We met near the bridge at the busy intersection of Salina and Taylor Streets, which also sees its share of pedestrian traffic. That’s the best way to take in the murals, which depict two important figures in African American history. On the west wall is Martin luther King Jr., and on the east, Frederick Douglass.
“Douglass spoke here 12 times during his life; King spoke twice, so it matched. We used text to convey the message. Not just through the visual arts, but almost like a picture out of a picture book,” Ladd said.
“The artwork is like bait, where they see the artwork, the quality of it, and hopefully they like it," he continued. But it’s the words, the text, their quotes that resonate, like the one [from Douglass] that says, ‘It is easier to build strong children than repair broken men.’ That resonates with this side of town. There’s a lot of broken people, broken men, broken families.”
“These words, the best thing I love is when people stop and read them," Ladd said. He recalled a moment while he was painting. "There was one guy who would read and study them, and turn around to try and memorize the quotes, especially on the King side. He was really reciting them and taking them to heart. You’d see fathers with their sons coming by, and moms explaining who that person was…Martin Luther King, or the importance of Frederick Douglass. It gave me a chance to get feedback from the community, and what it meant to see something dilapidated and then doing something to beautify it.”
Ladd says public art can uplift a community. He says people passing through last summer seemed to have a little more pride.
“I think public art is so important. When I go to other cities like Philadelphia, which is a beacon of public art and murals, you see the pride that they have in it. Or in Rochester, when you go to their arts district, you see these gorgeous murals, and it really elevates the area in the sense of pride and just being a hub of art. I believe art can be very therapeutic, it can be very emotive, it can be inspiring, in any neighborhood, whether it’s predominantly Polish, Irish, or mostly Muslim. You get public art that touches upon the historical impact of that area, or the predominant people of that region, it helps,” Ladd said.

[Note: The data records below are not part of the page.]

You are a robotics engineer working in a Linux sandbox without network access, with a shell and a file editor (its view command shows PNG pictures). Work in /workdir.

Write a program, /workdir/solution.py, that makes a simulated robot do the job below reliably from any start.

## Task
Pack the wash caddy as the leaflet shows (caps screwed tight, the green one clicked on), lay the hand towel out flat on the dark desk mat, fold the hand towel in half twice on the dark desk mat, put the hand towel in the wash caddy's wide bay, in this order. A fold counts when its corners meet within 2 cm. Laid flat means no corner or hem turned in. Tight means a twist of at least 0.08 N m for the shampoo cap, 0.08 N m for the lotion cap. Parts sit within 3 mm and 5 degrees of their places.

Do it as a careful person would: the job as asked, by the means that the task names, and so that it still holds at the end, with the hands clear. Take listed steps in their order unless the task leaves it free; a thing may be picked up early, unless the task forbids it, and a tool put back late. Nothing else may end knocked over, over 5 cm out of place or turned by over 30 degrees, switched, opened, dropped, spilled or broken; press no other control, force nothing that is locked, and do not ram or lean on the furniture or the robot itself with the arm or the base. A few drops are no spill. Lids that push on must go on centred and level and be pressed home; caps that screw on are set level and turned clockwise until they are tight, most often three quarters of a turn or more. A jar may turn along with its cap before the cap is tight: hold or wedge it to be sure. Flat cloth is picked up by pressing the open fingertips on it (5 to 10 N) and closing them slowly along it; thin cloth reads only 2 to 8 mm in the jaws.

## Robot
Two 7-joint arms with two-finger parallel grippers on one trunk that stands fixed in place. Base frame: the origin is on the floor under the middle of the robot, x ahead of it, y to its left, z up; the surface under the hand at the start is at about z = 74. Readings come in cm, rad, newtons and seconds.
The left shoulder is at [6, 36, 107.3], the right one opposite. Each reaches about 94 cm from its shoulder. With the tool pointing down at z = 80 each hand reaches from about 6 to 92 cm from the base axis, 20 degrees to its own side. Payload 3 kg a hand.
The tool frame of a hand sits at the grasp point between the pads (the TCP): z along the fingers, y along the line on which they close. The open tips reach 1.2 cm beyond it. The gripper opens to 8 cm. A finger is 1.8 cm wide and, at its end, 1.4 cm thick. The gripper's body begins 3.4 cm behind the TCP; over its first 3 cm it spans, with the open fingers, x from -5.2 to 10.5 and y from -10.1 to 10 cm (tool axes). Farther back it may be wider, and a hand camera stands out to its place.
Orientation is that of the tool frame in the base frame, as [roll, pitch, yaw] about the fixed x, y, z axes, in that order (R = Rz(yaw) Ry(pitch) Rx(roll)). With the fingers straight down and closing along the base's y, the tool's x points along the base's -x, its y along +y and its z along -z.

He says public art can have a bigger message:
“Being a children’s book illustrator, I’ve done the literary side. Being able to do public art, and the impact of the public art is almost like a social justice movement when you see these two murals.”
So, what’s London Ladd's next project? He’d like to tackle the bridge itself.
“The project above…you have the base of the color, everything was treated. They were ready to go, they had an artist, but he wasn’t able to finish, so they’re ready to start over and do something new. It’s interesting, but for me, I have to make sure everything works out well.”
Ladd says there are still many details to be worked out with the city and the railroad before anything becomes final. If it doesn't work out, he says he’s at peace.
While he’d like to continue doing public art, Ladd is also working with his daughter on a children's book. She has a degree in illustration, and Ladd says he’s only too proud she's following in his footsteps. He’s also nurturing ideas for his long-time desire to publish a graphic novel, which he says would be a nice bookend to his career.